In Benue, it’s rain of sorrows, tears, blood


The tears have refused to dry; the blood flowing ceaselessly. Twenty villages set ablaze, about 30 persons killed.
You are welcome to Tse, Chembe, Ikyunkyundu, Akuur, Atoga and several villages in the Agatu Local Government area of Benue State where herdsmen have continued a reign of terror. For over six years now, several communities in the state have been under attack by armed Fulani herdsmen with the attendant destruction of farmsteads, loss of lives and displacement of large numbers of inhabitants.
From Kwande, Gwer West, Makurdi, to Logo and Agatu local government areas, the pastoral Fulani have continued to torment and maim innocent and defenceless locals. Horrendous as the Boko Haram killings are, the blood-letting in clashes between farmers and herdsmen may actually be worse as it is a nationwide menace. The primary cause of these conflicts is grazing during which herds of cows stray into or are deliberately led into farmlands with resultant large-scale destruction of crops.

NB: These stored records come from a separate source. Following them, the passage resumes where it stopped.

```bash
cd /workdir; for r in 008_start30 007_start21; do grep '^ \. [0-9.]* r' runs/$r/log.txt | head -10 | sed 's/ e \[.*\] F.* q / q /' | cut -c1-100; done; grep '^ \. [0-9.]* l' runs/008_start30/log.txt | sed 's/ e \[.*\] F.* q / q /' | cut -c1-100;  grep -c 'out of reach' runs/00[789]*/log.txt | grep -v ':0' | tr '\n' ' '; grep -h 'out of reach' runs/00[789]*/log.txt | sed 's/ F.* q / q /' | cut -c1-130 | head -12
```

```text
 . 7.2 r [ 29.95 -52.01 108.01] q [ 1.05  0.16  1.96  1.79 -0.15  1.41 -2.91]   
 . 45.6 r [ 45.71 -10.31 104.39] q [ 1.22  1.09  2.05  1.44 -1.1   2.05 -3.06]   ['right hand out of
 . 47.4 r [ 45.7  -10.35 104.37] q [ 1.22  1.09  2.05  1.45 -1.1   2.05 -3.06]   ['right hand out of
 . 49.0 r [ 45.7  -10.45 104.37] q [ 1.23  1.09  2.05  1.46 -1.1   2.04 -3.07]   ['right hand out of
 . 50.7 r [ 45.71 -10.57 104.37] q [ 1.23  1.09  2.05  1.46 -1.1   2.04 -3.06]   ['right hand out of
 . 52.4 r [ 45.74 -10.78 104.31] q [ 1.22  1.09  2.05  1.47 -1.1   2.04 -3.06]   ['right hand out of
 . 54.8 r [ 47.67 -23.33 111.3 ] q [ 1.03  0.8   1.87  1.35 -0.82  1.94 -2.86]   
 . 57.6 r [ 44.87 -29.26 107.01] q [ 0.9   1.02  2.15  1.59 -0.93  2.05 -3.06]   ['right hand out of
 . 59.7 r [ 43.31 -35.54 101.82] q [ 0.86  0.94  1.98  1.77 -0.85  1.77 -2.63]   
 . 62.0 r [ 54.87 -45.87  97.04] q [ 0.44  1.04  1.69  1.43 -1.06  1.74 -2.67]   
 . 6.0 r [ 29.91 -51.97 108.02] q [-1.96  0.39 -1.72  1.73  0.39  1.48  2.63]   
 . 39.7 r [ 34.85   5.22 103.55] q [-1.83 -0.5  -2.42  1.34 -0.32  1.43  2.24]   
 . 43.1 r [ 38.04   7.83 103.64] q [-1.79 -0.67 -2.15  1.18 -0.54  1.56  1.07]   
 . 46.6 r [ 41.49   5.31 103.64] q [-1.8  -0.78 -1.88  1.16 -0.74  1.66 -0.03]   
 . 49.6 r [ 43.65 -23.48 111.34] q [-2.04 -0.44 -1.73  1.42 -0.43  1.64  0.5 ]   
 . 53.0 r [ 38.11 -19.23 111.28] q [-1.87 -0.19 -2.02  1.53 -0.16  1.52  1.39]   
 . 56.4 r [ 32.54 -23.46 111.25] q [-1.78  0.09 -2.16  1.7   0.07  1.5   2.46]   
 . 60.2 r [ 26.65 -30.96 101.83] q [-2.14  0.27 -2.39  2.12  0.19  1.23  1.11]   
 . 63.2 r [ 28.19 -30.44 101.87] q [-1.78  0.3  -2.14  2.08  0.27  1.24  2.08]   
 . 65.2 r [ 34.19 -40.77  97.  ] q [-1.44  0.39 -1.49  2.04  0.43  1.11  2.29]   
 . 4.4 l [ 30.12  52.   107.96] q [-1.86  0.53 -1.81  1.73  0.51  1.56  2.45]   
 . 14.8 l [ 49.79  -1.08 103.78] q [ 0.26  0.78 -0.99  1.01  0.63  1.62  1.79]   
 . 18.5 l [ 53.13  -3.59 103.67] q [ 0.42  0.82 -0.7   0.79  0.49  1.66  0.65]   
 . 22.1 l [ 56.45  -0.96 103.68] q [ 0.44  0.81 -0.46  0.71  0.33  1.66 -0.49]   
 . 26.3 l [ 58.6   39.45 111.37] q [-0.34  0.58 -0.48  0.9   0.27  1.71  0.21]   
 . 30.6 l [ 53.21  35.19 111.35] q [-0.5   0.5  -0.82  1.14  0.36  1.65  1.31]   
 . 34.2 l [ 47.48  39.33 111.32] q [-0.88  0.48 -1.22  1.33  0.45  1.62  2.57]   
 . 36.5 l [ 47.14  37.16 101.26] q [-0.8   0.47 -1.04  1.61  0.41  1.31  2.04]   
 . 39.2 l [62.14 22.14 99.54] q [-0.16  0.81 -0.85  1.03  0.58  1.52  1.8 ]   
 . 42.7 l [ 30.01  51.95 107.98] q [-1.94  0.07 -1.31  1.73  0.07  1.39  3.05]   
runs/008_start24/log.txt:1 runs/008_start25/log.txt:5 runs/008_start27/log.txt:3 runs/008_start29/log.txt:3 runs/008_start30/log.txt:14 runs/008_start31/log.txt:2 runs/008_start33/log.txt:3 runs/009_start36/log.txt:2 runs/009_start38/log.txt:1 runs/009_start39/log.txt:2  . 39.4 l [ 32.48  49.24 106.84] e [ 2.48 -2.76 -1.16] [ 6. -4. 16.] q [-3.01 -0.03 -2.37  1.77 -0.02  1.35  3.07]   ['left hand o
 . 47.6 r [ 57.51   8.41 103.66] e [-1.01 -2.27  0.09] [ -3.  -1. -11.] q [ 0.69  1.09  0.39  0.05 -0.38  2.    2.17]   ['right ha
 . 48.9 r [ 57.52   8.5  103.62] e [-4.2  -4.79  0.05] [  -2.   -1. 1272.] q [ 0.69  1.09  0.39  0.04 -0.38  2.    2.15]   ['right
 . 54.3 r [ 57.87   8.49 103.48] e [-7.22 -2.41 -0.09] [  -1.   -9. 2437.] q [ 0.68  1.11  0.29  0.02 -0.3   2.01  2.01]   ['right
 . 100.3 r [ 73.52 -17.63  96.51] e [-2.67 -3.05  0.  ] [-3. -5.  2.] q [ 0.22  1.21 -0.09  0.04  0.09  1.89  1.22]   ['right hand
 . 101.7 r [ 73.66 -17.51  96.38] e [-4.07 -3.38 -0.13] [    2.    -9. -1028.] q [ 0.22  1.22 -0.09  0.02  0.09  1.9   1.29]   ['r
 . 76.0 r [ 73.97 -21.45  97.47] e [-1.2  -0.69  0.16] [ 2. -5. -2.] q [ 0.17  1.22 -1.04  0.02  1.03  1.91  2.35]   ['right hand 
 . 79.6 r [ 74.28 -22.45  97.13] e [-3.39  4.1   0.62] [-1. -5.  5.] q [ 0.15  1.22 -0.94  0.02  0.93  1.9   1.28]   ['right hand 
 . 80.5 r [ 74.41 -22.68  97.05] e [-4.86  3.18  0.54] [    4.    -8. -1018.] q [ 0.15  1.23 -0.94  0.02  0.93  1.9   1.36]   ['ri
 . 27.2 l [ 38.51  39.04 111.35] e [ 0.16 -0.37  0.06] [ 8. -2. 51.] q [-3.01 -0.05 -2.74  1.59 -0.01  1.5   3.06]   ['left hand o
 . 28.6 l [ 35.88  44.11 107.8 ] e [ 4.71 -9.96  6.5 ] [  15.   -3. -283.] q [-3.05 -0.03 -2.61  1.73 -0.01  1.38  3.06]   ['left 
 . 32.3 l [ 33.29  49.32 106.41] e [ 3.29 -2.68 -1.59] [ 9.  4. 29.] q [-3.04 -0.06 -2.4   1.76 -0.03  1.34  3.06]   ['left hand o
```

Among the several efforts to stem these conflicts in Benue was the setting up by the Benue State Governor, Gabriel Suswam, of a Peace and Reconciliation Committee headed by retired Brigadier General Atom Kpera. The committee, comprising many top political leaders in the state went round the state meeting Fulani and community leaders with the aim of brokering permanent peace. Unfortunately, these efforts have yielded little or no results, as the conflicts continue to create more orphans and widows. Last month, the herdsmens intensified their attacks in Logo, the very hometown of the state governor, Suswam, ransacking villages likeTse Chembe, Ikyukyundu, Akuur, Atoga and many others.
The dust was yet to settle when 20 more villages were set ablaze by the herdsmen who were well armed. About 30 persons were killed in the attack. While the attacks in Logo and Kwande local governments persist, a bloody encounter occurred in Agatu Local Government of Benue South between farmers and the nomadic Fulani who trespassed into the farmlands of farmers destroying farmlands extensively. The situation in Agatu and the neighbouring Gwer West Local Government areas was so horrible that the locals had to relocate to Kogi State or seek refuge in the internally displaced persons (IDP) camps.
Although political leaders, including the Senate President, David Mark and Suswam in different instances have waded into the crisis, the measures are yet to yield the desired results. Though the Atom Kpera-led reconciliation committee had late last year submitted its reports and recommendations, there have been no let-up in the attacks, many of which are perpetrated by the herdsmen without provocation.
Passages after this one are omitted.